But then if you look at the "methodology" of this survey (see bottom), you'll see there wasn't a shred of science in this. Not only was the audience surveyed limited to AOL users, Survey.com users, and HR professionals, but the "data was analyzed by Salary.com's team of Certified Compensation Professionals." What the hell is a "Certified Compensation Professional" and what do they know about statistics and surveys?
The media needs to be a little more responsible in writing news stories based on something as weak as an online survey that had no scientific sampling or margin of error associated with it. If anything this proves that reporters are the lazy workers here.
I can identify my boss's footsteps in a high traffic area at least 20 yards away to trigger an Alt-Tab.
--Chag
I'm amazed that there's no mention of smoking in the article at all. I wonder if it was even considered. Our workplace, like many others recently, has gone smoke free which means all the smokers are likely to disappear for 1/2 hour or more 3-4 times a day to get off the grounds to have a smoke. Some even get around the "no smoking on any company property" rule by standing in the street. It may not be the number one time waster, but it'd got to be up there.
A friend of mine had a chess clock and labelled the two clocks 'work' and 'doss' (slang for not work). Whenever he was busy proving theorems, running statistical models, the 'work' clock was running. If you went into his office and asked him about the soccer game last night, he would hit the clock and 'doss' would start ticking.
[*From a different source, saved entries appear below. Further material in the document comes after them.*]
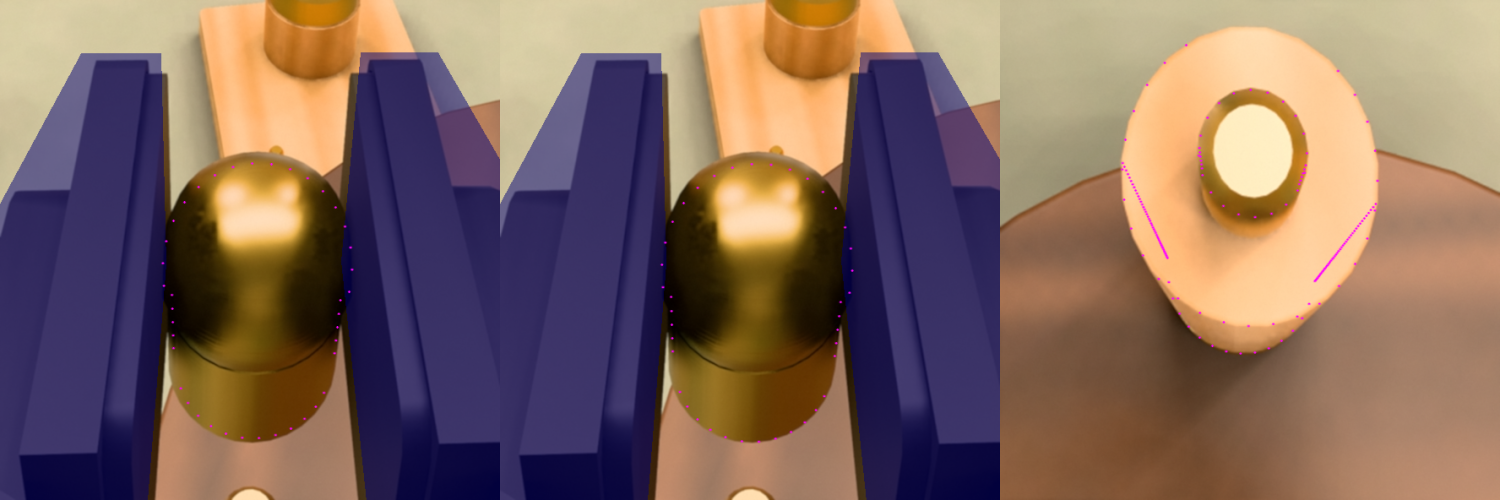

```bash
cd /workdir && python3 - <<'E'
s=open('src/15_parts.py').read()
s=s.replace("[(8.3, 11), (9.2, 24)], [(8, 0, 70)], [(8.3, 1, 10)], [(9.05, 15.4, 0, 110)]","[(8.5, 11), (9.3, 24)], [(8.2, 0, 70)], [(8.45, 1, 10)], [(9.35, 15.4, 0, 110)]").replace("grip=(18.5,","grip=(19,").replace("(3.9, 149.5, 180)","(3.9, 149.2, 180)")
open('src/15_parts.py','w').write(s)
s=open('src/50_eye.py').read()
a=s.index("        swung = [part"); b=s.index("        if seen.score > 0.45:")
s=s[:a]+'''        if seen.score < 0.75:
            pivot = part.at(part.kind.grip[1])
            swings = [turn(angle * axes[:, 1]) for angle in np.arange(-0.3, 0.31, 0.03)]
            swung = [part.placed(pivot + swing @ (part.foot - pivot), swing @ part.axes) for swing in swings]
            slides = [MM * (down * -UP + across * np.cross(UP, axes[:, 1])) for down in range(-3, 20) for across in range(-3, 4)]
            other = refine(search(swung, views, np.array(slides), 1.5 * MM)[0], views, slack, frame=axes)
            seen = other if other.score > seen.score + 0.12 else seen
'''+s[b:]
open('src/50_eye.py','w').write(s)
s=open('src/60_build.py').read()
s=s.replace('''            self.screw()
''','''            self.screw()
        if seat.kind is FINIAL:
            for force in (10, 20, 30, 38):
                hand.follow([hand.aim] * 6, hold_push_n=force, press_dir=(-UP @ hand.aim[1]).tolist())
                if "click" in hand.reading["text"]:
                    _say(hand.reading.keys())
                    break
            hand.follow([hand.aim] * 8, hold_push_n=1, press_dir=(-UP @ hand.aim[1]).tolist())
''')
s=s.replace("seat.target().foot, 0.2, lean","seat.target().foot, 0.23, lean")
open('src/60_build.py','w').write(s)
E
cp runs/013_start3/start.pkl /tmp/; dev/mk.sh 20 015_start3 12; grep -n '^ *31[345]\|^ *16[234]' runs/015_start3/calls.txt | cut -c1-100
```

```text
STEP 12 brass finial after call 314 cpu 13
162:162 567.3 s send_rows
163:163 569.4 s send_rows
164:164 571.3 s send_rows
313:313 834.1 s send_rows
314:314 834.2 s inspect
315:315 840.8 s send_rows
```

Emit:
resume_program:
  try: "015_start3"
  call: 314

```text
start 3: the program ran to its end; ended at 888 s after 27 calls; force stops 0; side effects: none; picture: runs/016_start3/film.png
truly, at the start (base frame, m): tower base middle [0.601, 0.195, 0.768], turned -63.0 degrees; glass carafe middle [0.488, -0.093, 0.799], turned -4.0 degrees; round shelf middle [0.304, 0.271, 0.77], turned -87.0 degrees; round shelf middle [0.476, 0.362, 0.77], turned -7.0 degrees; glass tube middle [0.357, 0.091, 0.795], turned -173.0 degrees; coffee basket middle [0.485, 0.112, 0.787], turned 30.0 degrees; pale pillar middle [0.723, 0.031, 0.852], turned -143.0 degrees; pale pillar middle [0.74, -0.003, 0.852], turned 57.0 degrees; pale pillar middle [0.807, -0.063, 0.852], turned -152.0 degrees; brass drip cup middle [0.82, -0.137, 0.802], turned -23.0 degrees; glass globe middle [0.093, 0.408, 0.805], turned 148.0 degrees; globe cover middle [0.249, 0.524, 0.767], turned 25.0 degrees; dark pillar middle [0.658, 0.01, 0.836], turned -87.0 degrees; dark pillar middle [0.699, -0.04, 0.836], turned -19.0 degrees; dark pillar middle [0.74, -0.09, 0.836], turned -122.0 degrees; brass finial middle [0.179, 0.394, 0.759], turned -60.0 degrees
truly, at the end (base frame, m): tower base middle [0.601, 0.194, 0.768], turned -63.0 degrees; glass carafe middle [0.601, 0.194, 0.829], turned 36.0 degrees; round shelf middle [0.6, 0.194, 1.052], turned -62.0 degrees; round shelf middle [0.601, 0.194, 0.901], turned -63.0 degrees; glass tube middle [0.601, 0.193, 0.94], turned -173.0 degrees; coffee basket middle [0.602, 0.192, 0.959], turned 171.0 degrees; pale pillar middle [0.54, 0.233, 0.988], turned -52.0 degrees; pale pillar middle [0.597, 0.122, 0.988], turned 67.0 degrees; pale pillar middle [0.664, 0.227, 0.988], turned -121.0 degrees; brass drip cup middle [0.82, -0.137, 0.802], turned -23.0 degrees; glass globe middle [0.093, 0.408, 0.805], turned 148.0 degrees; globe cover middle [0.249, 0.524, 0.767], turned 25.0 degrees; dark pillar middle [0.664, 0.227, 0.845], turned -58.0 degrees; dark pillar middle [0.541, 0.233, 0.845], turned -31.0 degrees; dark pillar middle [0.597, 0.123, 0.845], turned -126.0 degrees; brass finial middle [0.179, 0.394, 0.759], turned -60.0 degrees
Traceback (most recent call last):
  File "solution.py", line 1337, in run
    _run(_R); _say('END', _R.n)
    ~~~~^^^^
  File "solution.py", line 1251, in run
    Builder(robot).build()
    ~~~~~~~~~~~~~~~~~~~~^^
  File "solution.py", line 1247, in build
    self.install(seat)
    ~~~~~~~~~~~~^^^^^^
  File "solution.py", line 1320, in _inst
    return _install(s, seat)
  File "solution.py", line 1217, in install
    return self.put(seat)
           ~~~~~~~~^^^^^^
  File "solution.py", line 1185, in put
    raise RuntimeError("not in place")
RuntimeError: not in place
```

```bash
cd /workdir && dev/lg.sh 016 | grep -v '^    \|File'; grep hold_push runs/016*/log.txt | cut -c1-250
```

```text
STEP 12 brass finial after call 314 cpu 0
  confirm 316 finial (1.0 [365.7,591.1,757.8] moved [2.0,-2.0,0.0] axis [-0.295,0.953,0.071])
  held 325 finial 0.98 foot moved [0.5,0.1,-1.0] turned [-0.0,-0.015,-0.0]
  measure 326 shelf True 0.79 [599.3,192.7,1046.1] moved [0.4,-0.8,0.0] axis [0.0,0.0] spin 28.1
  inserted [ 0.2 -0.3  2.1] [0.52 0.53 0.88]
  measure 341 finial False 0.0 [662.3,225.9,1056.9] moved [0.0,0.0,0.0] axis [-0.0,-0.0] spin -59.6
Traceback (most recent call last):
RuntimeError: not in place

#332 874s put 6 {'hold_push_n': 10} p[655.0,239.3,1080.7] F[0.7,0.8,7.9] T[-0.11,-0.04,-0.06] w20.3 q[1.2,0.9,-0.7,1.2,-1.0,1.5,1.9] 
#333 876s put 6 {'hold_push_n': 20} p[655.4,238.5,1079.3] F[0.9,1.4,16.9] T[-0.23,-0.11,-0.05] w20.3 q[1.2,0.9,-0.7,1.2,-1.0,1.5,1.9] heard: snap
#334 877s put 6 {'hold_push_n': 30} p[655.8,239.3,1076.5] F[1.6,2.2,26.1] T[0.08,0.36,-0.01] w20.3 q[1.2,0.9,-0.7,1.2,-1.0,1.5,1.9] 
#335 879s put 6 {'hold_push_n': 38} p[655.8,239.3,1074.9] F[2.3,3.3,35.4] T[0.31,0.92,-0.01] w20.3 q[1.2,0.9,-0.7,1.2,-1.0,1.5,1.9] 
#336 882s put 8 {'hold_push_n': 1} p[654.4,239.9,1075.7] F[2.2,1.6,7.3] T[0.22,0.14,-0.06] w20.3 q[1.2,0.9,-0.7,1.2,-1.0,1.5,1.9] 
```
His days worked out with a 50:50 work-doss ratio!
Baz
Peter: Yeah.
Bob: Great.
Peter: Well, I generally come in at least fifteen minutes late, ah, I use the side door - that way Lumbergh can't see me, heh - after that I sorta space out for an hour.
Bob: Da-uh? Space out?
Peter: Yeah, I just stare at my desk, but it looks like I'm working. I do that for probably another hour after lunch too, I'd say in a given week I probably only do about fifteen minutes of real, actual, work.
A study on life wasted at work. Now that is some seriously scary shit, man, and I am not joking here.
You can't handle the truth.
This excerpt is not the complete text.